Sabe-se, no entanto, que o isoflurano também influencia parâmetros fisiológicos, particularmente os valores dos gases sanguíneos, devido à depressão respiratória12,13. O isoflurano pode afetar a função respiratória e a troca gasosa, potencialmente alterando os níveis arteriais de oxigênio e dióxido de carbono. Vários estudos demonstraram que o isoflurano também pode alterar parâmetros metabólicos e endócrinos, incluindo glicose sanguínea, lactato, insulina, corticosterona e metabolismo lipídico14,15,16. Apesar disso, demonstrou-se que o isoflurano induz menos alterações em parâmetros relacionados ao estresse do que vários outros regimes anestésicos e oferece as vantagens de indução rápida, tempo curto de recuperação e controle preciso da profundidade anestésica, tornando-o adequado para procedimentos rotineiros de coleta de sangue14. Consequentemente, a possível influência do isoflurano deve ser considerada ao planejar e interpretar experimentos, pois amostras de sangue arterial obtidas sob anestesia podem não refletir com precisão as condições fisiológicas basais. Em estudos farmacocinéticos, no entanto, esses efeitos geralmente têm pouca relevância em comparação com os benefícios de obter amostras de sangue reprodutíveis enquanto se minimiza o estresse relacionado ao manejo.

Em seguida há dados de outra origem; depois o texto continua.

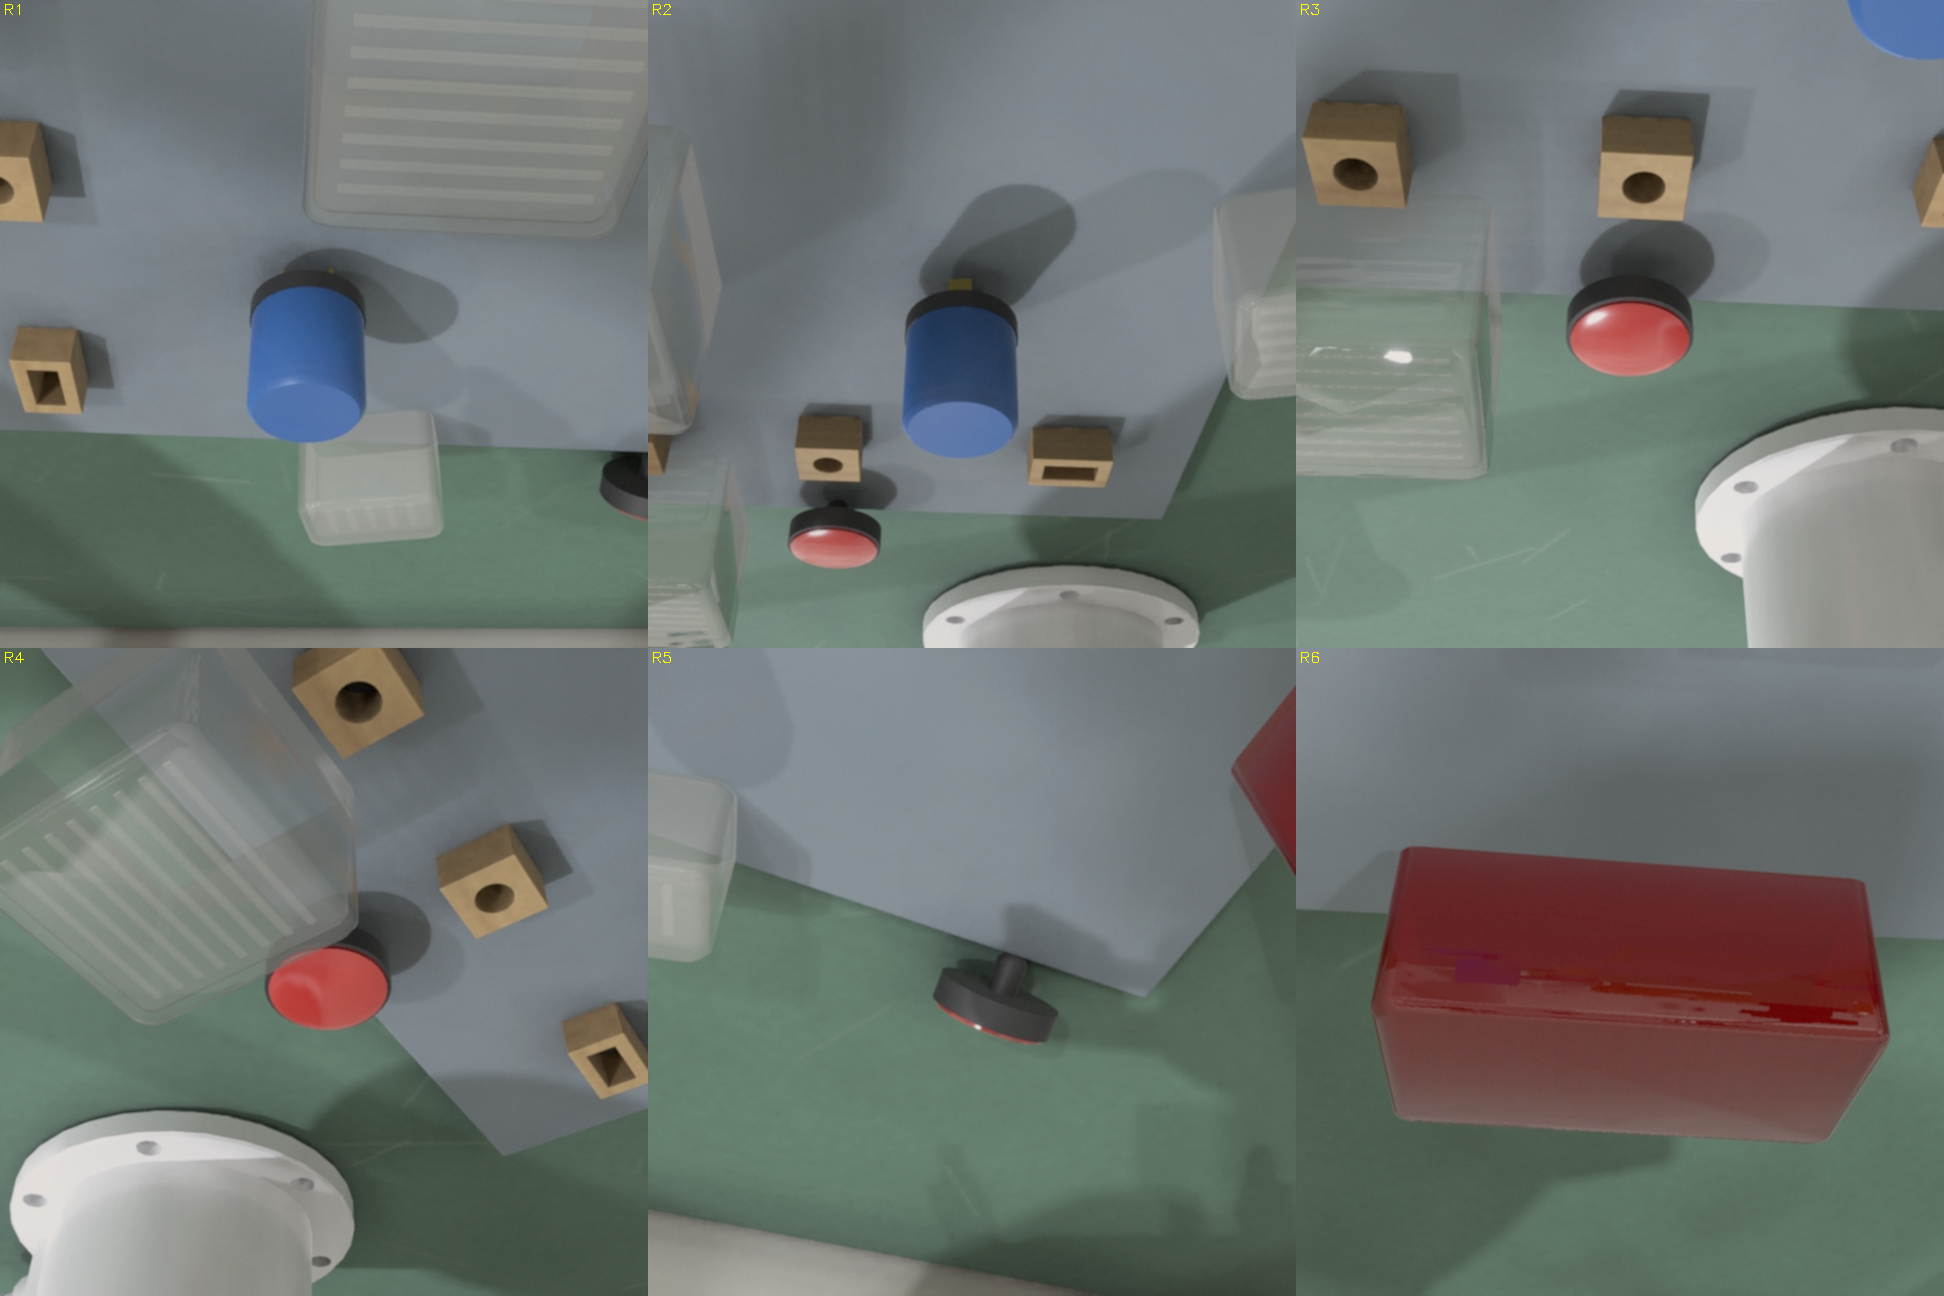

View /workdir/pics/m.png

Uma consideração adicional é a exposição ocupacional do pesquisador ao isoflurano. Como o sistema não é totalmente fechado, existe o risco de exposição ao gás anestésico durante o procedimento. Trabalhar sob uma capela de fluxo laminar ou com sistemas de aspiração apropriados minimizaria a exposição, mas esse equipamento pode não estar disponível em todos os ambientes experimentais.
No geral, a técnica descrita representa uma alternativa valiosa aos métodos convencionais de coleta de sangue, combinando qualidade esperada do amostra com redução do estresse e condições de manuseio aprimoradas. Oferece benefícios claros em termos de bem-estar animal e eficiência do procedimento. Sua adequação depende, em última instância, da questão de pesquisa específica, mas é particularmente vantajosa em condições experimentais nas quais parâmetros sanguíneos confiáveis e mínima perturbação fisiológica são essenciais.